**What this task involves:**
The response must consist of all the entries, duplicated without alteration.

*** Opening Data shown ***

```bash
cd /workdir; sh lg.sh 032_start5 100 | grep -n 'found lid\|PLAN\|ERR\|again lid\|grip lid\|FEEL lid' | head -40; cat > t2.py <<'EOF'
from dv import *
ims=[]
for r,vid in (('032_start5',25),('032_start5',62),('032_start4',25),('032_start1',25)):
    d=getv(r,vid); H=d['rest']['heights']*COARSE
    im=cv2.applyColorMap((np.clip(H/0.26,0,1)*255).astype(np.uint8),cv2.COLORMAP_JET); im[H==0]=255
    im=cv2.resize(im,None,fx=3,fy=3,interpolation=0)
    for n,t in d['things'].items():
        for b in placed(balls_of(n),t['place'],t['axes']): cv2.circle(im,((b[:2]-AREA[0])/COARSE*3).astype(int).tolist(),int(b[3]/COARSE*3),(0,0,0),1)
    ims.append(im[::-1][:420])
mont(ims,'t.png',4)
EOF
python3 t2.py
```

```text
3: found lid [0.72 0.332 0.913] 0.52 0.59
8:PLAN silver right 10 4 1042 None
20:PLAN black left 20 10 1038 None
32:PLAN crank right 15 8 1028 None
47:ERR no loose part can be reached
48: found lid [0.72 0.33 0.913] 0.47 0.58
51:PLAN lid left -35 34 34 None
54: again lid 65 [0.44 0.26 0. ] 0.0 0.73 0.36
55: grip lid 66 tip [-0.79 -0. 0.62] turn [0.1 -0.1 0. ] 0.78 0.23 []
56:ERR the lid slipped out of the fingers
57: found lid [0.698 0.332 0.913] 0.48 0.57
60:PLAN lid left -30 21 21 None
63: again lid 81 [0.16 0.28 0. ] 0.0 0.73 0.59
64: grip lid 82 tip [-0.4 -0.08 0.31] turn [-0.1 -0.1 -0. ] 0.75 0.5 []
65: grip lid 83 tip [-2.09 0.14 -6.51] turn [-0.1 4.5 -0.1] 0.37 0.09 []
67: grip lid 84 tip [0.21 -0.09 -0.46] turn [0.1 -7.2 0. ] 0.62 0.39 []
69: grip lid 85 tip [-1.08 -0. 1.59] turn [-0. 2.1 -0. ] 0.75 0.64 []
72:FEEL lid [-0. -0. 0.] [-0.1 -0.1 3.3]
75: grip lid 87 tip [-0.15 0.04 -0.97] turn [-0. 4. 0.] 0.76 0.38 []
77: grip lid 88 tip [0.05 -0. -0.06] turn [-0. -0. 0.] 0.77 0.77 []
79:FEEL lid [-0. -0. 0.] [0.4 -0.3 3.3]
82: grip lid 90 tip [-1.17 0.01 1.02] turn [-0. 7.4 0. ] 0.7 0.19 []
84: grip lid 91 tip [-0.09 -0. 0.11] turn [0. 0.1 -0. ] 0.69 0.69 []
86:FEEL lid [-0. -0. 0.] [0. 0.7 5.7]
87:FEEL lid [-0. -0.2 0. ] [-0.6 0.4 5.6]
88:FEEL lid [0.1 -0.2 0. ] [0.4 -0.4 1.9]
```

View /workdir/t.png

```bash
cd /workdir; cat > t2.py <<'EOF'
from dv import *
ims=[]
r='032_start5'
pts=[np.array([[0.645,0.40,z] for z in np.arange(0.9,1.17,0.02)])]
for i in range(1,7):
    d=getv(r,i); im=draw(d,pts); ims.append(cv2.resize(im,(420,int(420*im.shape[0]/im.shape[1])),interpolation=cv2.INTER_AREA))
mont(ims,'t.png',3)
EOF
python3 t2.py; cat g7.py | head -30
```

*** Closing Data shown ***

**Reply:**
```bash
cd /workdir; sh lg.sh 032_start5 100 | grep -n 'found lid\|PLAN\|ERR\|again lid\|grip lid\|FEEL lid' | head -40; cat > t2.py <<'EOF'
from dv import *
ims=[]
for r,vid in (('032_start5',25),('032_start5',62),('032_start4',25),('032_start1',25)):
    d=getv(r,vid); H=d['rest']['heights']*COARSE
    im=cv2.applyColorMap((np.clip(H/0.26,0,1)*255).astype(np.uint8),cv2.COLORMAP_JET); im[H==0]=255
    im=cv2.resize(im,None,fx=3,fy=3,interpolation=0)
    for n,t in d['things'].items():
        for b in placed(balls_of(n),t['place'],t['axes']): cv2.circle(im,((b[:2]-AREA[0])/COARSE*3).astype(int).tolist(),int(b[3]/COARSE*3),(0,0,0),1)
    ims.append(im[::-1][:420])
mont(ims,'t.png',4)
EOF
python3 t2.py
```

```text
3: found lid [0.72 0.332 0.913] 0.52 0.59
8:PLAN silver right 10 4 1042 None
20:PLAN black left 20 10 1038 None
32:PLAN crank right 15 8 1028 None
47:ERR no loose part can be reached
48: found lid [0.72 0.33 0.913] 0.47 0.58
51:PLAN lid left -35 34 34 None
54: again lid 65 [0.44 0.26 0. ] 0.0 0.73 0.36
55: grip lid 66 tip [-0.79 -0. 0.62] turn [0.1 -0.1 0. ] 0.78 0.23 []
56:ERR the lid slipped out of the fingers
57: found lid [0.698 0.332 0.913] 0.48 0.57
60:PLAN lid left -30 21 21 None
63: again lid 81 [0.16 0.28 0. ] 0.0 0.73 0.59
64: grip lid 82 tip [-0.4 -0.08 0.31] turn [-0.1 -0.1 -0. ] 0.75 0.5 []
65: grip lid 83 tip [-2.09 0.14 -6.51] turn [-0.1 4.5 -0.1] 0.37 0.09 []
67: grip lid 84 tip [0.21 -0.09 -0.46] turn [0.1 -7.2 0. ] 0.62 0.39 []
69: grip lid 85 tip [-1.08 -0. 1.59] turn [-0. 2.1 -0. ] 0.75 0.64 []
72:FEEL lid [-0. -0. 0.] [-0.1 -0.1 3.3]
75: grip lid 87 tip [-0.15 0.04 -0.97] turn [-0. 4. 0.] 0.76 0.38 []
77: grip lid 88 tip [0.05 -0. -0.06] turn [-0. -0. 0.] 0.77 0.77 []
79:FEEL lid [-0. -0. 0.] [0.4 -0.3 3.3]
82: grip lid 90 tip [-1.17 0.01 1.02] turn [-0. 7.4 0. ] 0.7 0.19 []
84: grip lid 91 tip [-0.09 -0. 0.11] turn [0. 0.1 -0. ] 0.69 0.69 []
86:FEEL lid [-0. -0. 0.] [0. 0.7 5.7]
87:FEEL lid [-0. -0.2 0. ] [-0.6 0.4 5.6]
88:FEEL lid [0.1 -0.2 0. ] [0.4 -0.4 1.9]
```

View /workdir/t.png

```bash
cd /workdir; cat > t2.py <<'EOF'
from dv import *
ims=[]
r='032_start5'
pts=[np.array([[0.645,0.40,z] for z in np.arange(0.9,1.17,0.02)])]
for i in range(1,7):
    d=getv(r,i); im=draw(d,pts); ims.append(cv2.resize(im,(420,int(420*im.shape[0]/im.shape[1])),interpolation=cv2.INTER_AREA))
mont(ims,'t.png',3)
EOF
python3 t2.py; cat g7.py | head -30
```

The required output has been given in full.